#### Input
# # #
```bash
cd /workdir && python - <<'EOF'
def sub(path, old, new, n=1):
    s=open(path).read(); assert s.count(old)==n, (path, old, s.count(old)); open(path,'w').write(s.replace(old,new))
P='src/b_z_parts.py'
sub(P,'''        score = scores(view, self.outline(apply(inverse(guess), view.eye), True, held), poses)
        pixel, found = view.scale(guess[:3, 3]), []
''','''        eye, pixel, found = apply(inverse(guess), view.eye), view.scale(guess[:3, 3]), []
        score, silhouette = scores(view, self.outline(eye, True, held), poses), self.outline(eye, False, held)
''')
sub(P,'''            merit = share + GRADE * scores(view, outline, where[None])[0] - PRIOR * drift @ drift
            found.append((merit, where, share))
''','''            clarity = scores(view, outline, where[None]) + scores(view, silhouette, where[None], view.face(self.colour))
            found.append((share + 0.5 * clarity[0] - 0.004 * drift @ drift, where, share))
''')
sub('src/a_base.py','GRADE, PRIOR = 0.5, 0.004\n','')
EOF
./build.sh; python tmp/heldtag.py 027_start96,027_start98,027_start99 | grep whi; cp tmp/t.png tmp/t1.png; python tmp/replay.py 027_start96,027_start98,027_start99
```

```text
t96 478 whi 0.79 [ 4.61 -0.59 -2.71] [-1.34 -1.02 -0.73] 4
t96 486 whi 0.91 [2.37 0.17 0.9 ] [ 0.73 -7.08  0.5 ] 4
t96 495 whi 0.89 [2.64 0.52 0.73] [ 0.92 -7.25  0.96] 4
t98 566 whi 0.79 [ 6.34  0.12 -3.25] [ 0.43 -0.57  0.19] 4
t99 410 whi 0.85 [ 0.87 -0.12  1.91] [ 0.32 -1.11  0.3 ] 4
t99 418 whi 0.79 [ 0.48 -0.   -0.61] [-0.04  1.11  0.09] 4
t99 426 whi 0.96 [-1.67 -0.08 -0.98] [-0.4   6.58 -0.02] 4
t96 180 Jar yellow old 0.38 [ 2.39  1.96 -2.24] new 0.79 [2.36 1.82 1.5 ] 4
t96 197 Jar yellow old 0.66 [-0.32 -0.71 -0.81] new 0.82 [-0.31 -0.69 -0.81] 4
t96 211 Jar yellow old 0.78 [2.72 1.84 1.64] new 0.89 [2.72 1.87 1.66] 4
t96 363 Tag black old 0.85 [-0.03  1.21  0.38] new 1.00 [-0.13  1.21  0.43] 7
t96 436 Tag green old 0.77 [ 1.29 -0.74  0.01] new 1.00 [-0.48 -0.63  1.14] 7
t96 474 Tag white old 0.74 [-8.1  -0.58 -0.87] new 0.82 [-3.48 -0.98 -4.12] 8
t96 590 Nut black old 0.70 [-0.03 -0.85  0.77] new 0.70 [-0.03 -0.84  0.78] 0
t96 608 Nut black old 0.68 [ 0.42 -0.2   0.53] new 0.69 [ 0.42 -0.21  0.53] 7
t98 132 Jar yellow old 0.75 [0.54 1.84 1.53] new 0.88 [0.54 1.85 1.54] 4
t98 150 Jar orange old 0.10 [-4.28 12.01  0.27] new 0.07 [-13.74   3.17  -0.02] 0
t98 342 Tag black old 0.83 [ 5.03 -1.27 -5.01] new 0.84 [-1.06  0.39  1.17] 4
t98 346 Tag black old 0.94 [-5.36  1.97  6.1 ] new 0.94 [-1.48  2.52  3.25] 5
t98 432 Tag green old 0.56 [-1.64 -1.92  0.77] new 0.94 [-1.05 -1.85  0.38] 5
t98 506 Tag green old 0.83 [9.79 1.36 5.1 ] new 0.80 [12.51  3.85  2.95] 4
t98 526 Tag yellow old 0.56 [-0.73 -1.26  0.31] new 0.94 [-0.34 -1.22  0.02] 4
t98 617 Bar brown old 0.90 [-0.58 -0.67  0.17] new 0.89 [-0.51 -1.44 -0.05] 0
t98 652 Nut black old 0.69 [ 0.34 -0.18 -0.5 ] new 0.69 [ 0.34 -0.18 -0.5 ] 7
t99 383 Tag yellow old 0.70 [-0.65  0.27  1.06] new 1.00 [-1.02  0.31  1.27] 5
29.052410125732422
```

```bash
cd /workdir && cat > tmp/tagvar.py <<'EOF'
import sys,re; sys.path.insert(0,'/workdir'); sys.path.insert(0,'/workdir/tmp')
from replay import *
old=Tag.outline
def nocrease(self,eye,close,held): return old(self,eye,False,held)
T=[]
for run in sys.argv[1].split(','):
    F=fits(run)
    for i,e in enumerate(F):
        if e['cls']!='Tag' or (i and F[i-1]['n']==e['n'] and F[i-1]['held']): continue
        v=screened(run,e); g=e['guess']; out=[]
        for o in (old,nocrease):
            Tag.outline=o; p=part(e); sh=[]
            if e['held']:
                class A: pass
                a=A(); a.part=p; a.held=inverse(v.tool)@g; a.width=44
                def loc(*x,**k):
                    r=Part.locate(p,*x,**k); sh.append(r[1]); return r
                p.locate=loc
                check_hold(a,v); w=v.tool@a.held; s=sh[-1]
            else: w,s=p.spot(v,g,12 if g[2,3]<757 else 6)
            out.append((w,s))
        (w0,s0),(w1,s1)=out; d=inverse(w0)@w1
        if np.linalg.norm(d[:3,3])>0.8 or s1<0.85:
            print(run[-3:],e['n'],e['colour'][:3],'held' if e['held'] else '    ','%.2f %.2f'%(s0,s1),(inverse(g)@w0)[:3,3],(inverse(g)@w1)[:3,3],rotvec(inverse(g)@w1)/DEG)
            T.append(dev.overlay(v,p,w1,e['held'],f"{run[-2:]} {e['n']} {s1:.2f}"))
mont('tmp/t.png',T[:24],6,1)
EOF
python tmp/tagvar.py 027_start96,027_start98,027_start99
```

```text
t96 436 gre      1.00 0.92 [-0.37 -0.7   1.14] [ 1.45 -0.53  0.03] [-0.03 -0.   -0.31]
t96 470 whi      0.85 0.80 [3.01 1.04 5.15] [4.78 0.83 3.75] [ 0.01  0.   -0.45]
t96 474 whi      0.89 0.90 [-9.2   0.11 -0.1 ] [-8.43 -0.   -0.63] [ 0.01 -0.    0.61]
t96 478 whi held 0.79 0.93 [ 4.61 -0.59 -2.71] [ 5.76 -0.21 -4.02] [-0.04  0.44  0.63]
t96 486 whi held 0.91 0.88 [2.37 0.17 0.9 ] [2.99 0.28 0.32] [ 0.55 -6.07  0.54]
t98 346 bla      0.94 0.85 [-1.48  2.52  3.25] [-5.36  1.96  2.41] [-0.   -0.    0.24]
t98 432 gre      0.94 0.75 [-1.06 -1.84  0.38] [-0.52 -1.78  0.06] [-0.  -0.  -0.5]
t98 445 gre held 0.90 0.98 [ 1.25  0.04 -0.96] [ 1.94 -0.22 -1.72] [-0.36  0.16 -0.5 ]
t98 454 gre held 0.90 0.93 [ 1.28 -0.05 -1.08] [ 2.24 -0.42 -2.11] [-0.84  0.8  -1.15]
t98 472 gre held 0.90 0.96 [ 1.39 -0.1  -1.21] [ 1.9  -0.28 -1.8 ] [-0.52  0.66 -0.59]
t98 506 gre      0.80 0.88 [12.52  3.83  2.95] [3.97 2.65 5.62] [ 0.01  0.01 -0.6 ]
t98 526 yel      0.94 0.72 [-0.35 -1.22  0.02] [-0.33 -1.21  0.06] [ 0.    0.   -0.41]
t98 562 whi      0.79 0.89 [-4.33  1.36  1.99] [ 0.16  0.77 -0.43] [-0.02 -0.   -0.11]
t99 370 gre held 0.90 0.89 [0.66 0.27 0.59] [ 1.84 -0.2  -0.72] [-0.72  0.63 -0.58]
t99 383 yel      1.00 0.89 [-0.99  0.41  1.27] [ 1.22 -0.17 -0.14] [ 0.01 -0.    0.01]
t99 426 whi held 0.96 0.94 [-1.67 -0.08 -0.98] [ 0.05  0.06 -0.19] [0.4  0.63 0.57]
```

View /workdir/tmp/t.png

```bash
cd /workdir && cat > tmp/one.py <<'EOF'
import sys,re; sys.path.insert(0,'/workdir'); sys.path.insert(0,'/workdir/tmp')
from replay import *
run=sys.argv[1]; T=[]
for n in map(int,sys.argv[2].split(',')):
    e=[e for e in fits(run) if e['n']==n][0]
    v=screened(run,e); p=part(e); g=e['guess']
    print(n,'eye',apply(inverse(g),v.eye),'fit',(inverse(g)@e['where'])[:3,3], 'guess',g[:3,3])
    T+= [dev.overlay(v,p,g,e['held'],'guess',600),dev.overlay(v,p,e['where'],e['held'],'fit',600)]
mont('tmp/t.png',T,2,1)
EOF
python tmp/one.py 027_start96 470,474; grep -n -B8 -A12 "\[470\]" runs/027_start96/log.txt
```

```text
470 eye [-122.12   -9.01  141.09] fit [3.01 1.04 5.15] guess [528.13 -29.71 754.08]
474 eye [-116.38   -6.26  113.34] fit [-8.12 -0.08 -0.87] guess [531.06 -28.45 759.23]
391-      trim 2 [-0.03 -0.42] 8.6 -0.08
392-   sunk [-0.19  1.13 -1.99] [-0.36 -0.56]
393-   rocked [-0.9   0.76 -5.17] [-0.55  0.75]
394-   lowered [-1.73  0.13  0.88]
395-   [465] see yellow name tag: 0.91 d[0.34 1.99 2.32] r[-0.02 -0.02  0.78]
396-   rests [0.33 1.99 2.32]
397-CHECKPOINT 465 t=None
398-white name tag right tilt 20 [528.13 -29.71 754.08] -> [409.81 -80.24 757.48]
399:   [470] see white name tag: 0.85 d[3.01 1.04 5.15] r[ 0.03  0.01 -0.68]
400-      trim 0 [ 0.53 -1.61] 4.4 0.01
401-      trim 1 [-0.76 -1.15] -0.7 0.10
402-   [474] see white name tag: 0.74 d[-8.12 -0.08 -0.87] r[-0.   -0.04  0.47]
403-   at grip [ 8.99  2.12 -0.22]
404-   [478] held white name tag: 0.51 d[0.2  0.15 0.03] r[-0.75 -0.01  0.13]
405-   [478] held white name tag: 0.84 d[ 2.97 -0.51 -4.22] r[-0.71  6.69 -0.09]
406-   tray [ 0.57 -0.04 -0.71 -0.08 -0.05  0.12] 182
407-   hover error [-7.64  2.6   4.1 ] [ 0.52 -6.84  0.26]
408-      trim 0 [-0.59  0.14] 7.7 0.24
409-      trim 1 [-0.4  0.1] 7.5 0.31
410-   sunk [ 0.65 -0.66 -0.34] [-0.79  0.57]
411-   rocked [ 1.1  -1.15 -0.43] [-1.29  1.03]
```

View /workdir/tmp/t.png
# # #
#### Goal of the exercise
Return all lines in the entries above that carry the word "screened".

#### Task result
        v=screened(run,e); g=e['guess']; out=[]
    v=screened(run,e); p=part(e); g=e['guess']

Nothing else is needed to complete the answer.